Whitman Archive ID: med.00427
Contributors to digital file: Janel Cayer, Kenneth M. Price, Elizabeth Lorang, Kathryn Kruger, Zachary King, and Eric Conrad
April 11, 1873. 1
My dear Rossetti,
The bearer of this note is Col. Richard J. Hinton, of this city (though English by birth), a friend of mine, who calls to make your acquaintance.
I have been very ill, from paralysis, but am recovering.
Your books (two sets) reached me safely, and gave me great pleasure. I am perfectly satisfied with the selections from my poems—and feel grateful to you for your kindness to me throughout the books. I do not forget you. I will write again when I feel well. My address remains the same—Solicitor's Office, Treasury, here.
Endorsed: "Whitman here speaks of two sets of books that I had sent him.

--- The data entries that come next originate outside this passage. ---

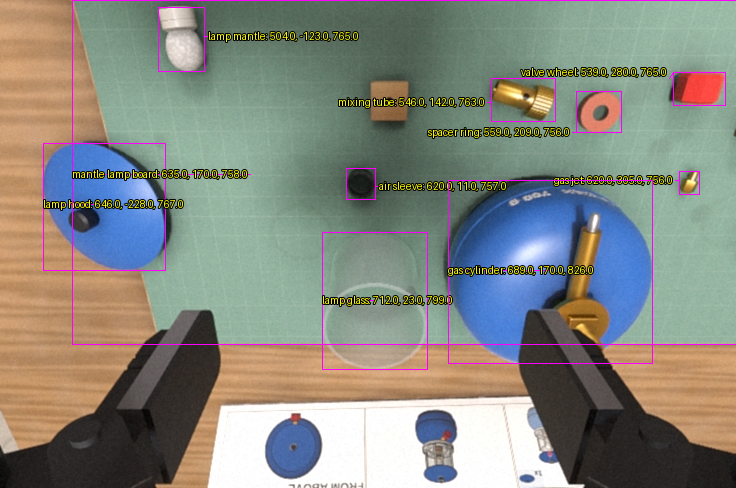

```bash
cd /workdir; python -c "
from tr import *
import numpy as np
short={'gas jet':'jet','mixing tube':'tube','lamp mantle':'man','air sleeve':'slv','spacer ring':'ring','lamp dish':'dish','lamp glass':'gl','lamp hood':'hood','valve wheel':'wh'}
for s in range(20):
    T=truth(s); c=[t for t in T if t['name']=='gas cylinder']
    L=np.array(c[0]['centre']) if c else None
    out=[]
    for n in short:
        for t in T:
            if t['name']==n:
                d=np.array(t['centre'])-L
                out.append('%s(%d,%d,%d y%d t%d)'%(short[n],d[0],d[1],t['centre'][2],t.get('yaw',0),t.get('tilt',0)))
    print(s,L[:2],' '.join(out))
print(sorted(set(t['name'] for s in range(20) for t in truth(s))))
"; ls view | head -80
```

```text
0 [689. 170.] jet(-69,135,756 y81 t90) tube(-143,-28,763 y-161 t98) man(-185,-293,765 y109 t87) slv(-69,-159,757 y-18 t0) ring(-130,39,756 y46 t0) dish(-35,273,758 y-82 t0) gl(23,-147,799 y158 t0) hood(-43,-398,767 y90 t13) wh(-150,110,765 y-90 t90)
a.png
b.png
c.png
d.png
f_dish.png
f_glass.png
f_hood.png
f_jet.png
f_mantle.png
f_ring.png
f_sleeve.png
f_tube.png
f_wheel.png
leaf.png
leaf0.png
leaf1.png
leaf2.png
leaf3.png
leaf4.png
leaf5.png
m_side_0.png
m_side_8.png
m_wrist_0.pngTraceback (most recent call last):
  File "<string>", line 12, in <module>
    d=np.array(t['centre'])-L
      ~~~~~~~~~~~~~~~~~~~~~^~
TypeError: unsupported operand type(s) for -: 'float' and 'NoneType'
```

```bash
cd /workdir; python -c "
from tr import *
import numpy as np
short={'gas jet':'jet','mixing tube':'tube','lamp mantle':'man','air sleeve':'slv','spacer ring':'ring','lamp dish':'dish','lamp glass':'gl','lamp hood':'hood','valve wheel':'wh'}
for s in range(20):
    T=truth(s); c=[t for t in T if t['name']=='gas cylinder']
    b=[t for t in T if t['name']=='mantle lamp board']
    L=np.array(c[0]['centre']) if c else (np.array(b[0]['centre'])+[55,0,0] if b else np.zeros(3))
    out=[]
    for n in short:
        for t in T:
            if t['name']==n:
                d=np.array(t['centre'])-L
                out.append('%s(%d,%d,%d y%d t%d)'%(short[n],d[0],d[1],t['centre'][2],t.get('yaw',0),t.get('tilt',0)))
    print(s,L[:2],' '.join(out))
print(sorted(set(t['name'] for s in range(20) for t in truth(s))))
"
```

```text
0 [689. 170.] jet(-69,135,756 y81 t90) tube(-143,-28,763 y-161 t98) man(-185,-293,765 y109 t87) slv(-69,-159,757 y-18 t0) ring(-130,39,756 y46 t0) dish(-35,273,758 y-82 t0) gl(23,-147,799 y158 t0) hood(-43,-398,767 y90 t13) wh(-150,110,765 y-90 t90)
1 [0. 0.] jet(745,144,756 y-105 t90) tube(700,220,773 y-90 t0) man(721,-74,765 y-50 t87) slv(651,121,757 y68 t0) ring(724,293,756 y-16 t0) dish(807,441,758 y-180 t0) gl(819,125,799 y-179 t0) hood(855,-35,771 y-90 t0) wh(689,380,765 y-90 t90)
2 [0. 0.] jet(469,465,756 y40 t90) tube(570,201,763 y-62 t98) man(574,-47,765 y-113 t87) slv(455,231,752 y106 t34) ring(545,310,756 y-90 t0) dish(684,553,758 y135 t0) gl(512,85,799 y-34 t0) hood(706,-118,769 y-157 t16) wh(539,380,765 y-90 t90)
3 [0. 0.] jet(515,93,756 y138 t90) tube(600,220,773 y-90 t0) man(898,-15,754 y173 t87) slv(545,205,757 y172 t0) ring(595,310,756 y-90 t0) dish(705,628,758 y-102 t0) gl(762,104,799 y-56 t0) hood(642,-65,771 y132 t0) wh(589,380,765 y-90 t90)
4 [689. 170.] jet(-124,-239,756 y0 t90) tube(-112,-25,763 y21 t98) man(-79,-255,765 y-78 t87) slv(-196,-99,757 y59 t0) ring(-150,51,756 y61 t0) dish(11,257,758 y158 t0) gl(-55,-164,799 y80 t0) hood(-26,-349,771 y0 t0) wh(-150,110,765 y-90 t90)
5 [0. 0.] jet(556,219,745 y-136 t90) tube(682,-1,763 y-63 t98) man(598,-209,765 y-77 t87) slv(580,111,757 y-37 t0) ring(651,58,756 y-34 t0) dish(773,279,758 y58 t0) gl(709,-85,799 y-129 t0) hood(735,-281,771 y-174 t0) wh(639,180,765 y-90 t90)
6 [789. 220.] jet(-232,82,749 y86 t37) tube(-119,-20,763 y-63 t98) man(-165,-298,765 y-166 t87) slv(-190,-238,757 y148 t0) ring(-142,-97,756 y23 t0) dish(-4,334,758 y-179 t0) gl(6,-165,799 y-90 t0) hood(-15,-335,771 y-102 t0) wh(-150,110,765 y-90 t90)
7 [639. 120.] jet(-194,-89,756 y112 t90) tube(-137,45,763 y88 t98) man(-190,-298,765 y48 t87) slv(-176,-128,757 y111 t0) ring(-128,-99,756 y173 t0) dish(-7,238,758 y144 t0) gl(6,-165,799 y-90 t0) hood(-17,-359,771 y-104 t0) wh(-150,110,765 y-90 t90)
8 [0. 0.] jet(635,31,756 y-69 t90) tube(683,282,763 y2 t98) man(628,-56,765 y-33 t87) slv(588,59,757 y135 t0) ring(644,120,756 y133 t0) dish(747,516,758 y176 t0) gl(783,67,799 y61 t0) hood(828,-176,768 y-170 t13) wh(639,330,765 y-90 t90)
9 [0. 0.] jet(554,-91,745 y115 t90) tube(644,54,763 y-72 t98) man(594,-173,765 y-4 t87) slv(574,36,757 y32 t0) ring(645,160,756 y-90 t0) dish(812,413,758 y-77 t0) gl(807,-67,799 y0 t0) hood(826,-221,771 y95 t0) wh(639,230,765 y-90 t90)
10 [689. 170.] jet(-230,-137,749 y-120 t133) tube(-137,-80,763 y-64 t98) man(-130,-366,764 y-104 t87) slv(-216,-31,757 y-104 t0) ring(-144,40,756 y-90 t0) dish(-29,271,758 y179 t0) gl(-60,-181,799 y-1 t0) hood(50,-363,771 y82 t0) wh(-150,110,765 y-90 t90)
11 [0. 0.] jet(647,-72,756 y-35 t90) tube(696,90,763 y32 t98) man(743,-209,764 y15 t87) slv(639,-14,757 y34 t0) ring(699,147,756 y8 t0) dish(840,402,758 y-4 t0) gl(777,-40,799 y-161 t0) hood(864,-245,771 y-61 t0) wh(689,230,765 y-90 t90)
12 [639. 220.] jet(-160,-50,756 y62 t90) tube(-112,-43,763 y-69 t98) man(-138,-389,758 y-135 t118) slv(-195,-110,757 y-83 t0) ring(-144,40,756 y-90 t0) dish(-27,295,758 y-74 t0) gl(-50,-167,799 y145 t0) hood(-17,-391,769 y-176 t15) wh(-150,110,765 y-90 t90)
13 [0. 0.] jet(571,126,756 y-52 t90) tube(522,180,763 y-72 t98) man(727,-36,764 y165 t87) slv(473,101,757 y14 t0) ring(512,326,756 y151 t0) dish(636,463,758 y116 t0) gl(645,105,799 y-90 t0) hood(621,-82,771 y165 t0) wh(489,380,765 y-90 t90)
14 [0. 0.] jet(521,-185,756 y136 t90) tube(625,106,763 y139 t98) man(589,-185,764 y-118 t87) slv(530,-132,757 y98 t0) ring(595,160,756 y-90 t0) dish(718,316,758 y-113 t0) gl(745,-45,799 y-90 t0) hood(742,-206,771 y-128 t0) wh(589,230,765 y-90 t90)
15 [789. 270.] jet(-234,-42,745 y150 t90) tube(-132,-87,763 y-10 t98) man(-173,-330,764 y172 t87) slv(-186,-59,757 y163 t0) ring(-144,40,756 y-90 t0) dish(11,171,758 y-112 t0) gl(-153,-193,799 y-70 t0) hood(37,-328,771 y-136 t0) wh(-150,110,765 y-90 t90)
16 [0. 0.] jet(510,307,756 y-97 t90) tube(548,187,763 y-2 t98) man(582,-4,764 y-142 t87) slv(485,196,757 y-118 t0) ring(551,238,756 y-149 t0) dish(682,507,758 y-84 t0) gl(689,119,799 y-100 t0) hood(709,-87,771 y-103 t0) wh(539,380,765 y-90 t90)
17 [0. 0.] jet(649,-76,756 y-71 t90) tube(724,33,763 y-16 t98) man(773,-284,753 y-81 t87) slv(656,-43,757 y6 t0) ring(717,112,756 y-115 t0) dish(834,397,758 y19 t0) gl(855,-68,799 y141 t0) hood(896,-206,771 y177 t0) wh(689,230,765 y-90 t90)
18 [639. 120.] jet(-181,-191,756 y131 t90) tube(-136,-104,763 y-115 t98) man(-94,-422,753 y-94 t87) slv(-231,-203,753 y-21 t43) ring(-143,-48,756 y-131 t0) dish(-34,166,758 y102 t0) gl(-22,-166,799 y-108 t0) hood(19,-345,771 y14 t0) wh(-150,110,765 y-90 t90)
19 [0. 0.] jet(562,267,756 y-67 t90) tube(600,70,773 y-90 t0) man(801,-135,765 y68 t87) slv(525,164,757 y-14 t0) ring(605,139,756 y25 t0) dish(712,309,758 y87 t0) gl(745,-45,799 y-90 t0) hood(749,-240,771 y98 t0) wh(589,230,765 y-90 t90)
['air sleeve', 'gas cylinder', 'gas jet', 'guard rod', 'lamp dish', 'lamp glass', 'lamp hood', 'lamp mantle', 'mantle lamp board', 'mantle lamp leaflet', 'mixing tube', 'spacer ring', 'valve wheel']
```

These must have been my Selections of American Poems
in the series Moxon's Popular Poems. W.M.R."
Transcript. Transcription supplied to Edwin Haviland Miller by Professor Roger Asselineau, who received it from Gilette Bornand. Bornand made a copy of the letter years ago when it was in the possession of William Michael Rossetti's daughter. American Poems was apparently published early in 1873. [back]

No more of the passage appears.